I’m basically a city girl and must admit I often don’t know a peach blossom from a pear blossom, but I know a pretty flower when I see one!
Springtime in Palisade is a natural spectacle not to be missed! One of the things that originally drew me to this area, was the prospect of being near the orchards that Palisade is famous for. These orchards start blooming in April and produce their succulent fruit by August: In some cases, even sooner. Cherries, for instance, will be ripe in mid-June, just as the Lavender is also in full bloom, probably right around the summer solstice.
This year I got out early to photograph the blossoms on the fruit trees just as they were emerging but before we had a spring frost. These photos represent that very brief moment in time. We’ve had several nights of freezing weather this month since these photos were taken, and I have no idea at this moment how many of the blooms survived. In fact, as I’m writing this, on April 13th, we have a freeze warning in effect once again with temps predicted to be as low as 23 degrees some time tonight. We have one other night predicted to be below 40 degrees before the end of this month. This is the time of year when everyone around here struggles to keep their blossoms from freezing!
A few years ago, we lost almost the entire crop of peaches to an early spring freeze. The peach tree in my own back yard in Grand Junction produced nothing that year because of the freeze. Most farmers around here, so far anyway, don’t seem to think they’ve lost their whole crop, and I hope it stays that way!
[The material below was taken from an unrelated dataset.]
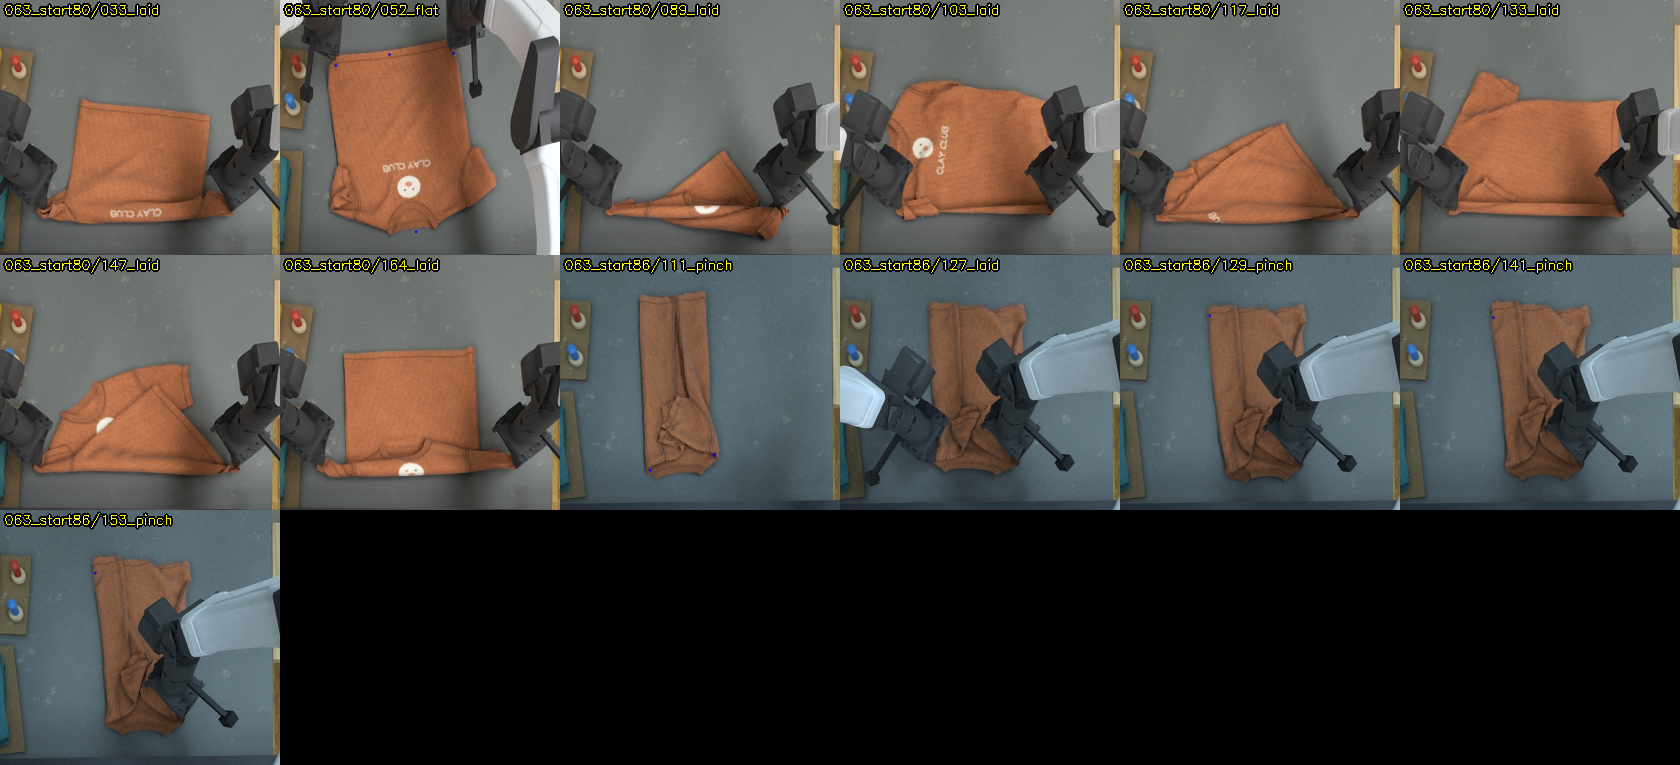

Fruit growing is the staple of Palisade, and of The Grand Valley in general. There’s plenty of other agriculture in the area, but peaches, pears, apples, and cherries form the backbone of Palisade’s economy.
People have been growing fruit here since the late 1800’s but they’ve had to learn how to work with the down-slope winds called katabatic winds – which drive colder air from the higher elevations to the lower elevations. Palisade sits right at the foot of The Rockies at about 4,700 feet in elevation, so not quite a mile high like Denver, but certainly a high desert location. In fact, The Grand Mesa is a short drive upslope and winter gets real up there at almost 12,000 feet!
I’ll be getting out to Palisade again soon to check on the status of the blooms, but this was how it looked about a week ago before the freezing and stormy weather started. Over the weekend, Palisade had it’s first festival of the year, The International Honeybee Festival, which I wrote about in another post.
The annual Barrel into Spring events begin next weekend in Palisade. These wine tasting events sell out quickly, but you can sign up to be on the wait list to visit seven different wineries over the two-day weekend. It’s suggested that you arrange for private transportation – much safer! You can join group tours or you can hire a pedicab to take you around town. These events are sold out, but you can sign up to be on the waitlist, or maybe you can just visit the wineries independently, but it’ll probably cost you more than the $75 for the whole weekend and all the tastings you’ll get if you join with the package deal. Here’s the website to put yourself on the waitlist!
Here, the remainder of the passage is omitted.